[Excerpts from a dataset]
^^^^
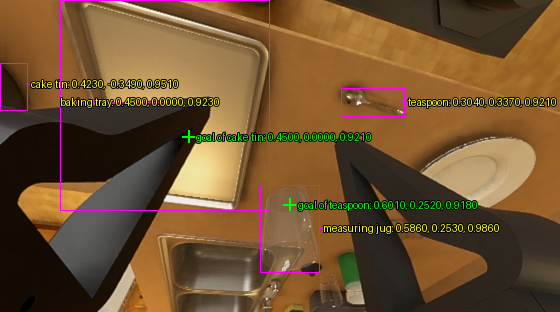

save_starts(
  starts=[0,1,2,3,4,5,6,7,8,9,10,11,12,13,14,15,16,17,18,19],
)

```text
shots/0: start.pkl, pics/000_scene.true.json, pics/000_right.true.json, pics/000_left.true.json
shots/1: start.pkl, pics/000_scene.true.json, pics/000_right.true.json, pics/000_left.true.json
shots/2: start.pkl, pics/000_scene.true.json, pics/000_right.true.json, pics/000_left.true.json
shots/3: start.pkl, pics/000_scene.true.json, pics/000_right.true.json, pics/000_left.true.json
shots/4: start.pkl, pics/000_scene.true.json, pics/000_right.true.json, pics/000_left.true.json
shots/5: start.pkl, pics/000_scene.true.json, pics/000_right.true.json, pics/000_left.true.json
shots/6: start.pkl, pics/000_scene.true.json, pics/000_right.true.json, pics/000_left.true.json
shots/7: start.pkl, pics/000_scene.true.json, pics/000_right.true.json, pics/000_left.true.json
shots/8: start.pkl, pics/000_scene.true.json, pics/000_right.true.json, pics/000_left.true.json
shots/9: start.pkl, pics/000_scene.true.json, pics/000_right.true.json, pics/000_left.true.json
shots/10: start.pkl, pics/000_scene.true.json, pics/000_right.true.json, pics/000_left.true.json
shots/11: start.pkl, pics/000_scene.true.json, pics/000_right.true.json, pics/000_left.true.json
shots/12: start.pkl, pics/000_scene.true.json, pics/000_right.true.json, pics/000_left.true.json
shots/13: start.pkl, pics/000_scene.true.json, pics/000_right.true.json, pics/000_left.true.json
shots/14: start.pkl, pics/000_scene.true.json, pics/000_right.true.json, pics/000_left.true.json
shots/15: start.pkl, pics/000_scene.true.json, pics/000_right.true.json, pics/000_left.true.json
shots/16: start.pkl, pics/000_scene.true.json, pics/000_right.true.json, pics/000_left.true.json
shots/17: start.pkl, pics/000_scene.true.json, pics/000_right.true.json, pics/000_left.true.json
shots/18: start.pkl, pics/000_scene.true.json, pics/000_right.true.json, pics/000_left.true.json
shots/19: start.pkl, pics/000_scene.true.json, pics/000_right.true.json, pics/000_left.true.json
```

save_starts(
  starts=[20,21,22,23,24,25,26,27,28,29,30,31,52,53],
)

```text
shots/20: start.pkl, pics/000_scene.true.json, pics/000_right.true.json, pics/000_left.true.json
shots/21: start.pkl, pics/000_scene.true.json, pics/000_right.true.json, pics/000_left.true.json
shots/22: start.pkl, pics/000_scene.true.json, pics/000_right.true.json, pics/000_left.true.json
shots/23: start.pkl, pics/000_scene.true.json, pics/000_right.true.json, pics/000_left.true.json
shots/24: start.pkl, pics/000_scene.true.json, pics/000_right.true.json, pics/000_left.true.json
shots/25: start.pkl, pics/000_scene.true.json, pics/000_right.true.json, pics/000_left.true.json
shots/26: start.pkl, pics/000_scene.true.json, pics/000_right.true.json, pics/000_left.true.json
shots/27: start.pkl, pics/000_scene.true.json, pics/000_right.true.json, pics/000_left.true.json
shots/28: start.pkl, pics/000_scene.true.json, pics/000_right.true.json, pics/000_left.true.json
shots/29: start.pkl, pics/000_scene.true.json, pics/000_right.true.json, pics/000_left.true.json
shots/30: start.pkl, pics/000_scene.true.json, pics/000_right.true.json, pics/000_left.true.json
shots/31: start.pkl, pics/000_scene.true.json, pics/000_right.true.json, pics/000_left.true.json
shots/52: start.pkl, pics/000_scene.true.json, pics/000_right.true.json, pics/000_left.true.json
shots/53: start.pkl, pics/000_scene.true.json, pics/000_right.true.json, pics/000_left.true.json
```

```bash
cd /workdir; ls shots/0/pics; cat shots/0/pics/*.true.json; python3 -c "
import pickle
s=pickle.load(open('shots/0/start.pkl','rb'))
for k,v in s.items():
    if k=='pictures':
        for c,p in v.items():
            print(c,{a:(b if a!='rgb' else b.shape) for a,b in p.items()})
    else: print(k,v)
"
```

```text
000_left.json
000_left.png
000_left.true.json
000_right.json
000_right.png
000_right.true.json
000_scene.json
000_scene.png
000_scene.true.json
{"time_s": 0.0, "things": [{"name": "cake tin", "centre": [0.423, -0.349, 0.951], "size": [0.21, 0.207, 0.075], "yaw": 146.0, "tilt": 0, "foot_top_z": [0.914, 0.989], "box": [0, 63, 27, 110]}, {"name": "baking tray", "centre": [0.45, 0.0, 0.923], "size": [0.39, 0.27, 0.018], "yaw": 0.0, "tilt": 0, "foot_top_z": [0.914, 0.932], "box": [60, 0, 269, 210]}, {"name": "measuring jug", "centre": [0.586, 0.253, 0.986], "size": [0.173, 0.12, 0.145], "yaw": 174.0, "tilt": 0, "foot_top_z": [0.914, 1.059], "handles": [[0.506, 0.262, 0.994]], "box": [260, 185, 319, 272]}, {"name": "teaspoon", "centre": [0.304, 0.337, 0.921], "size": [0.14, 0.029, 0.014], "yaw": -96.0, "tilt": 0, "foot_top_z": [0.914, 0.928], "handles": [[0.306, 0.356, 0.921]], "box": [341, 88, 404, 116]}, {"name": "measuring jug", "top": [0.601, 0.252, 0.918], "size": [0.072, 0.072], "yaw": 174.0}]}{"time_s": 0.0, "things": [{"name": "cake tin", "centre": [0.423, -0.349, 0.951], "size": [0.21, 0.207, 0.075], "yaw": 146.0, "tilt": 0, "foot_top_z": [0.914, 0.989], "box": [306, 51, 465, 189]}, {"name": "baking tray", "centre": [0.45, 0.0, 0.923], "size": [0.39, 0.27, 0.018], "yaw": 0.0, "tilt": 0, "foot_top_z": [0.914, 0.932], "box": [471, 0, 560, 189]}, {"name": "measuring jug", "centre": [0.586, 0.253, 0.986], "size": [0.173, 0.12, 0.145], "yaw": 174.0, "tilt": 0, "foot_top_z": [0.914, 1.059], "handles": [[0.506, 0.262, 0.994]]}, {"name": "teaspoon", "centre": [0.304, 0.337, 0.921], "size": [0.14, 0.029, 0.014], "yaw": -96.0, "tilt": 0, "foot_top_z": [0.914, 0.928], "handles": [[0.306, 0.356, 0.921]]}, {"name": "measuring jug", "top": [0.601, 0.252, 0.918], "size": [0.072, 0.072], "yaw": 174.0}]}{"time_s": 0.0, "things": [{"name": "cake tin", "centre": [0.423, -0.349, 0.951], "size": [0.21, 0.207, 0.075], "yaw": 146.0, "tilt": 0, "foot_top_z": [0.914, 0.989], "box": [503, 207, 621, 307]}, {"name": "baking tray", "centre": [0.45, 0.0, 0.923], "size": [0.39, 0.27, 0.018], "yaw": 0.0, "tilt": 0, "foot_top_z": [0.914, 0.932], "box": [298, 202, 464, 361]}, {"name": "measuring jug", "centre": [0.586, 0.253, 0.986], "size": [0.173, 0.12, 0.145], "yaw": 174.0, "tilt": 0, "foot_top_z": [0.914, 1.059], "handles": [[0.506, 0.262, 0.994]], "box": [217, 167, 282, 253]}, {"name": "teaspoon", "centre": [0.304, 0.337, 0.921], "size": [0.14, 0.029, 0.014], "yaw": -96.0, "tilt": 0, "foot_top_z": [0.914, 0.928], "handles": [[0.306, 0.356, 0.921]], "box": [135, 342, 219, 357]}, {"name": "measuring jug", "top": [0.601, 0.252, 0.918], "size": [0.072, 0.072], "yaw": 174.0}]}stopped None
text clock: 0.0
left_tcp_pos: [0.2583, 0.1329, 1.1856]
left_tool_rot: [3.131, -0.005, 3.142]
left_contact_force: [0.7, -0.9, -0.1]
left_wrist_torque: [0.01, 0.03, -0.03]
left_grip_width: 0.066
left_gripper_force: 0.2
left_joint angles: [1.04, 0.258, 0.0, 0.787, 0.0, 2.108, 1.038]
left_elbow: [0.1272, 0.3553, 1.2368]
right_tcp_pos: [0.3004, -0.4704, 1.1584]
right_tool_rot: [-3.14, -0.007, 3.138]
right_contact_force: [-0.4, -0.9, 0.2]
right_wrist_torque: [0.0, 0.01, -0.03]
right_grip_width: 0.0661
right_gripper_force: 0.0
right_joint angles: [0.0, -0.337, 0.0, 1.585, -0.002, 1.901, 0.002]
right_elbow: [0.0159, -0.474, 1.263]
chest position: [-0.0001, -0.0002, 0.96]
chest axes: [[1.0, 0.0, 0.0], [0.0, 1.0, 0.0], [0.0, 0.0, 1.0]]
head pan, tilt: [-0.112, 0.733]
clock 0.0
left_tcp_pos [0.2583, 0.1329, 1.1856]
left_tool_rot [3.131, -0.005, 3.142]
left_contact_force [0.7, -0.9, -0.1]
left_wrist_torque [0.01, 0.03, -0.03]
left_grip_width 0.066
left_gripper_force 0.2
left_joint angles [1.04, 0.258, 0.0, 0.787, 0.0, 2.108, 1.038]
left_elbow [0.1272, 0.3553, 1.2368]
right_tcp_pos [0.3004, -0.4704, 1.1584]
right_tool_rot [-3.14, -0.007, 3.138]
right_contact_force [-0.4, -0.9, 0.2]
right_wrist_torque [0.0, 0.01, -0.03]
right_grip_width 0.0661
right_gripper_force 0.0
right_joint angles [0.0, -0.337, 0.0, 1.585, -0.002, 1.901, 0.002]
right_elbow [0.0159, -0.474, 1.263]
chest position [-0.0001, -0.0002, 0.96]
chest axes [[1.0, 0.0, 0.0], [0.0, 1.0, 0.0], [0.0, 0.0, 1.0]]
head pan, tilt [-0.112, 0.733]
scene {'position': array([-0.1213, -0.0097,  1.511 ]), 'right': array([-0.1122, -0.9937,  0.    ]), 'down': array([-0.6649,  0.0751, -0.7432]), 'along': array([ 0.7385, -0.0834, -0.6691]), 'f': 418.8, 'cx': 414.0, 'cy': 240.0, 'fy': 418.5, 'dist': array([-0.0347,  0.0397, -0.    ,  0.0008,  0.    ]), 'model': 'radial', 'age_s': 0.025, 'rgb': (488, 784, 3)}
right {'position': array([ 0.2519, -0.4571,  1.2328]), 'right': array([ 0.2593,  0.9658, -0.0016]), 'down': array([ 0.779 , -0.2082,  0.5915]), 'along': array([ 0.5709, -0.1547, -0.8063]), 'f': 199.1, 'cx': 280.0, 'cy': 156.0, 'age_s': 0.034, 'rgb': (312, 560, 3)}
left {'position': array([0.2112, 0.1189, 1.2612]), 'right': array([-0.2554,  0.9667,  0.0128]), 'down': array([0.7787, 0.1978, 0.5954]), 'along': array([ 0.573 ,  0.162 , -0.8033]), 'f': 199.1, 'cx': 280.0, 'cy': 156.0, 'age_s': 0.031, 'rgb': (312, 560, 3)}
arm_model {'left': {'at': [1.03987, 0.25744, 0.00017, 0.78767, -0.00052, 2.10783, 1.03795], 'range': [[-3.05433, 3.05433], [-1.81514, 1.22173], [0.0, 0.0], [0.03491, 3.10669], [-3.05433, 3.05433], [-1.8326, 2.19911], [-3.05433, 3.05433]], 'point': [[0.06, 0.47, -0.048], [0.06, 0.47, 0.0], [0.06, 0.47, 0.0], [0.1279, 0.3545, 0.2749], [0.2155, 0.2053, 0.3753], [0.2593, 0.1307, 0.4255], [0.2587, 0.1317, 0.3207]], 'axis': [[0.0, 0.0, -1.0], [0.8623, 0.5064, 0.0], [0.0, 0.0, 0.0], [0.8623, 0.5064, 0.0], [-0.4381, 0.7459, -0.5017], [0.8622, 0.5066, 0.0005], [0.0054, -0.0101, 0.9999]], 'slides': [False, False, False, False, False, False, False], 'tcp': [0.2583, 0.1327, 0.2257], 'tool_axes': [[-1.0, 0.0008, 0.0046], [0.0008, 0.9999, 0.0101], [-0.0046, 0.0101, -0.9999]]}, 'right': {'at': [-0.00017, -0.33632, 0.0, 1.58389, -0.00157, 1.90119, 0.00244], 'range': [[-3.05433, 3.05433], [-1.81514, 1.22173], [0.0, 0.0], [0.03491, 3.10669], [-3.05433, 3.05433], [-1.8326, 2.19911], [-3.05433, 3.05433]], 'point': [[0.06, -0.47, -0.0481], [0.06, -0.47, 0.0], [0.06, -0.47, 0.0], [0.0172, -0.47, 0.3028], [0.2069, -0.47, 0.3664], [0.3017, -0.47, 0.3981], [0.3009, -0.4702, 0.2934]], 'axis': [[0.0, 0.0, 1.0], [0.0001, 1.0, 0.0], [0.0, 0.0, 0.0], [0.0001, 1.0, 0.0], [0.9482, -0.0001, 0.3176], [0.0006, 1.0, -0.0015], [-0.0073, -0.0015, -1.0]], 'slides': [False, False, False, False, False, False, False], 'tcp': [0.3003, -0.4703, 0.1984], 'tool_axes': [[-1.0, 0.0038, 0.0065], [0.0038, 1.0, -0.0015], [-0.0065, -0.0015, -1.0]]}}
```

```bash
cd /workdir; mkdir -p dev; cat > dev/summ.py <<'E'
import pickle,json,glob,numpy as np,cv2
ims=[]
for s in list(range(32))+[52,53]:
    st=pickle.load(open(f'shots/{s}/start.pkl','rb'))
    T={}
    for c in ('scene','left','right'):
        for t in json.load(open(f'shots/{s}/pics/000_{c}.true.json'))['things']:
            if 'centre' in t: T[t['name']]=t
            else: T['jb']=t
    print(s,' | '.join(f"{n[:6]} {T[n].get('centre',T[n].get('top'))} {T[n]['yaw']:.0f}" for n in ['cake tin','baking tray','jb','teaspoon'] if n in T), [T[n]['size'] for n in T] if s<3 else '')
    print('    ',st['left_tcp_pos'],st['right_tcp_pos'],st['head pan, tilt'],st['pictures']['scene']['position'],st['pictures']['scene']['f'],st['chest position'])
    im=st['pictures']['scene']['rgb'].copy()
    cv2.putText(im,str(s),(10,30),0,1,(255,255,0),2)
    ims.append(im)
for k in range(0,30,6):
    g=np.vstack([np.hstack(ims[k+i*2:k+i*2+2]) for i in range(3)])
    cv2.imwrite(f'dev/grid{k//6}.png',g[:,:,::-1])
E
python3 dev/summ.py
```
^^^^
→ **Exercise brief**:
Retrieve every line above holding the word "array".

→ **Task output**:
scene {'position': array([-0.1213, -0.0097,  1.511 ]), 'right': array([-0.1122, -0.9937,  0.    ]), 'down': array([-0.6649,  0.0751, -0.7432]), 'along': array([ 0.7385, -0.0834, -0.6691]), 'f': 418.8, 'cx': 414.0, 'cy': 240.0, 'fy': 418.5, 'dist': array([-0.0347,  0.0397, -0.    ,  0.0008,  0.    ]), 'model': 'radial', 'age_s': 0.025, 'rgb': (488, 784, 3)}
right {'position': array([ 0.2519, -0.4571,  1.2328]), 'right': array([ 0.2593,  0.9658, -0.0016]), 'down': array([ 0.779 , -0.2082,  0.5915]), 'along': array([ 0.5709, -0.1547, -0.8063]), 'f': 199.1, 'cx': 280.0, 'cy': 156.0, 'age_s': 0.034, 'rgb': (312, 560, 3)}
left {'position': array([0.2112, 0.1189, 1.2612]), 'right': array([-0.2554,  0.9667,  0.0128]), 'down': array([0.7787, 0.1978, 0.5954]), 'along': array([ 0.573 ,  0.162 , -0.8033]), 'f': 199.1, 'cx': 280.0, 'cy': 156.0, 'age_s': 0.031, 'rgb': (312, 560, 3)}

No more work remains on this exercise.